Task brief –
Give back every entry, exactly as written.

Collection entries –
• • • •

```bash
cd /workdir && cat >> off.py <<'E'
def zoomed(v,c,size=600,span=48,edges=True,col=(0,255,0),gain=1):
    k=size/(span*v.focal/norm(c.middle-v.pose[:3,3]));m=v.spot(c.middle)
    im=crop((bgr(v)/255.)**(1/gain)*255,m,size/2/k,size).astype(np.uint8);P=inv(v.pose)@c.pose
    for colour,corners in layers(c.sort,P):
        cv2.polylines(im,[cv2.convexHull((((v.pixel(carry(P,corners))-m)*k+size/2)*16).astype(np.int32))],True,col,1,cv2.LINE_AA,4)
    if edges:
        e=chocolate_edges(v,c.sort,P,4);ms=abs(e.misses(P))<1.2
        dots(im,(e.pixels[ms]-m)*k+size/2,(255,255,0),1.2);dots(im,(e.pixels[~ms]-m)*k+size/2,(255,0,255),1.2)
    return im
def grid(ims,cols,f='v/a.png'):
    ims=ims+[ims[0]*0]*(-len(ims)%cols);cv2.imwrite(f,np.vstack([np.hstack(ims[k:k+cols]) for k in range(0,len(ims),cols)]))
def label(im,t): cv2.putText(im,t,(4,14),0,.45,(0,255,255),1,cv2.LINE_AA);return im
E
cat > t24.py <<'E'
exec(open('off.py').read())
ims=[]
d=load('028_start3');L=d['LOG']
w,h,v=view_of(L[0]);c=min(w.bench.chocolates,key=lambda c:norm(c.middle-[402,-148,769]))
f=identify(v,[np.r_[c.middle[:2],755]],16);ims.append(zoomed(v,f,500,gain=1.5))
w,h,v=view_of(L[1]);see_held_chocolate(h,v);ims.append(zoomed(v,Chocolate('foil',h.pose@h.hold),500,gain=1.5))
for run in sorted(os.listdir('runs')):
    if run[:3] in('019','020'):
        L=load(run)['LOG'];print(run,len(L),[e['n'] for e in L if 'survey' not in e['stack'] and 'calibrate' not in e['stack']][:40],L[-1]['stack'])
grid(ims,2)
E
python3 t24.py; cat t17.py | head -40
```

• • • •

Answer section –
```bash
cd /workdir && cat >> off.py <<'E'
def zoomed(v,c,size=600,span=48,edges=True,col=(0,255,0),gain=1):
    k=size/(span*v.focal/norm(c.middle-v.pose[:3,3]));m=v.spot(c.middle)
    im=crop((bgr(v)/255.)**(1/gain)*255,m,size/2/k,size).astype(np.uint8);P=inv(v.pose)@c.pose
    for colour,corners in layers(c.sort,P):
        cv2.polylines(im,[cv2.convexHull((((v.pixel(carry(P,corners))-m)*k+size/2)*16).astype(np.int32))],True,col,1,cv2.LINE_AA,4)
    if edges:
        e=chocolate_edges(v,c.sort,P,4);ms=abs(e.misses(P))<1.2
        dots(im,(e.pixels[ms]-m)*k+size/2,(255,255,0),1.2);dots(im,(e.pixels[~ms]-m)*k+size/2,(255,0,255),1.2)
    return im
def grid(ims,cols,f='v/a.png'):
    ims=ims+[ims[0]*0]*(-len(ims)%cols);cv2.imwrite(f,np.vstack([np.hstack(ims[k:k+cols]) for k in range(0,len(ims),cols)]))
def label(im,t): cv2.putText(im,t,(4,14),0,.45,(0,255,255),1,cv2.LINE_AA);return im
E
cat > t24.py <<'E'
exec(open('off.py').read())
ims=[]
d=load('028_start3');L=d['LOG']
w,h,v=view_of(L[0]);c=min(w.bench.chocolates,key=lambda c:norm(c.middle-[402,-148,769]))
f=identify(v,[np.r_[c.middle[:2],755]],16);ims.append(zoomed(v,f,500,gain=1.5))
w,h,v=view_of(L[1]);see_held_chocolate(h,v);ims.append(zoomed(v,Chocolate('foil',h.pose@h.hold),500,gain=1.5))
for run in sorted(os.listdir('runs')):
    if run[:3] in('019','020'):
        L=load(run)['LOG'];print(run,len(L),[e['n'] for e in L if 'survey' not in e['stack'] and 'calibrate' not in e['stack']][:40],L[-1]['stack'])
grid(ims,2)
E
python3 t24.py; cat t17.py | head -40
```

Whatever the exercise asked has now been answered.